La eventual llegada del progresismo al poder en Colombia ha sido planteada como un salto al vacío. Sin embargo, resulta indispensable deshacer la idea de que el caos se impondrá. La tesis es simple: el país lleva tanto tiempo (al menos un año) haciéndose a la idea de un triunfo de Gustavo Petro en la contienda electoral que, a diferencia de otros escenarios donde los líderes ganan contra todo pronóstico -como sucedió con Pedro Castillo en el Perú- y no tienen capacidad de adaptación, el escenario colombiano parece bien distinto. En este tiempo, la izquierda se ha moderado de todas las formas posibles, aclarando que respetará las pautas de la economía de mercado, las reglas para la inversión extranjera, y por supuesto la separación de poderes. Incluso ha insistido en la necesidad de recobrar el espíritu de la Constitución de 1991, amenazado de manera cada vez más patente por las administraciones de turno.
Desde 1998 Colombia ha votado a la derecha, con lo cual completará un largo ciclo de 24 años de gobiernos conservadores en materia económica y social, el mismo tiempo que Venezuela lleva gobernada por el chavismo.
El establecimiento colombiano vive tan alejado de la realidad ideológica del mundo que está convencido de que las diferencias entre Uribe y Santos fueron abismales, dándose el extravagante lujo de catalogar al segundo de comunista. Se ufana de una pluralidad ideológica que en la práctica apenas asoma. Al salto al vacío se le equipara con la idea de cambio, estrategia retórica para convencer que Colombia se convertiría en una filial del modelo venezolano calcando su régimen político y económico.
Paradójicamente, Petro ha sido franco crítico de Nicolás Maduro, no solo de su modelo extractivista – dependiente del petróleo- sino por la concentración de poderes en manos del ejecutivo.
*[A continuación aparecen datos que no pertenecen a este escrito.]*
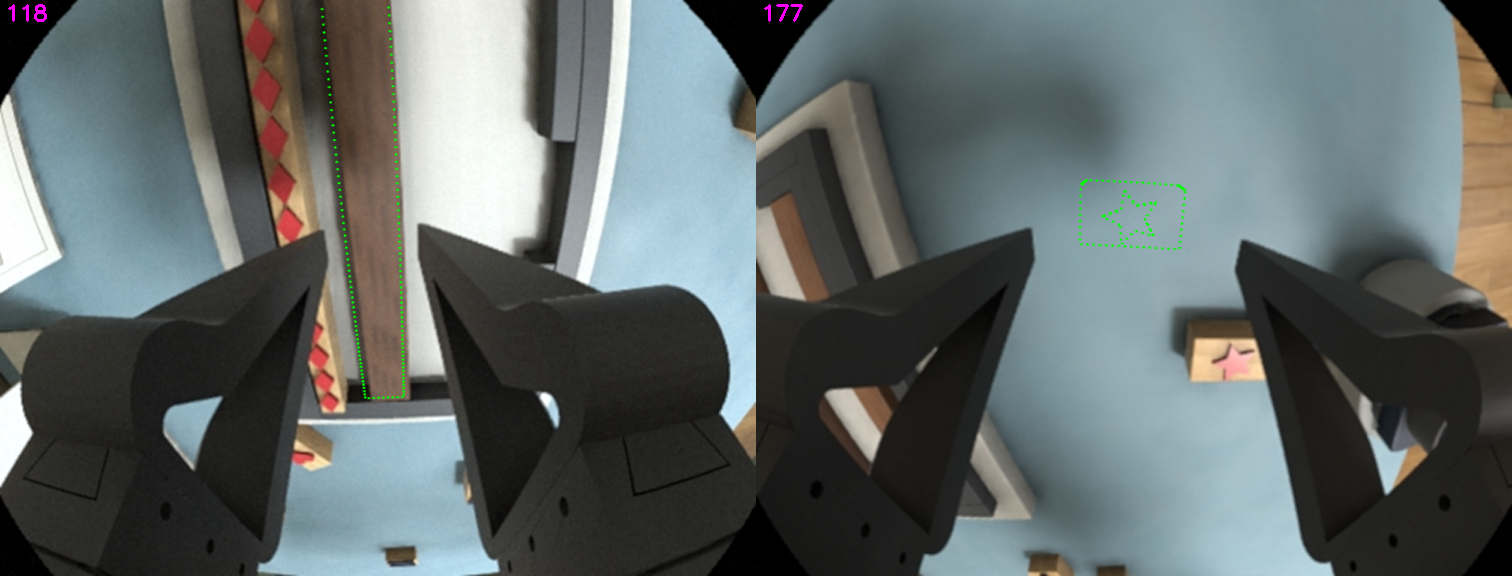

En la otra orilla, figuras clave del Centro Democrático jamás han ocultado su admiración por Donald Trump, comprobado enemigo del pluralismo, la libertad de prensa y la independencia de las ramas del poder, en una de las democracias más fuertes del mundo. El partido de gobierno, despojado de cualquier responsabilidad de Estado, participó activamente de la campaña por su reelección.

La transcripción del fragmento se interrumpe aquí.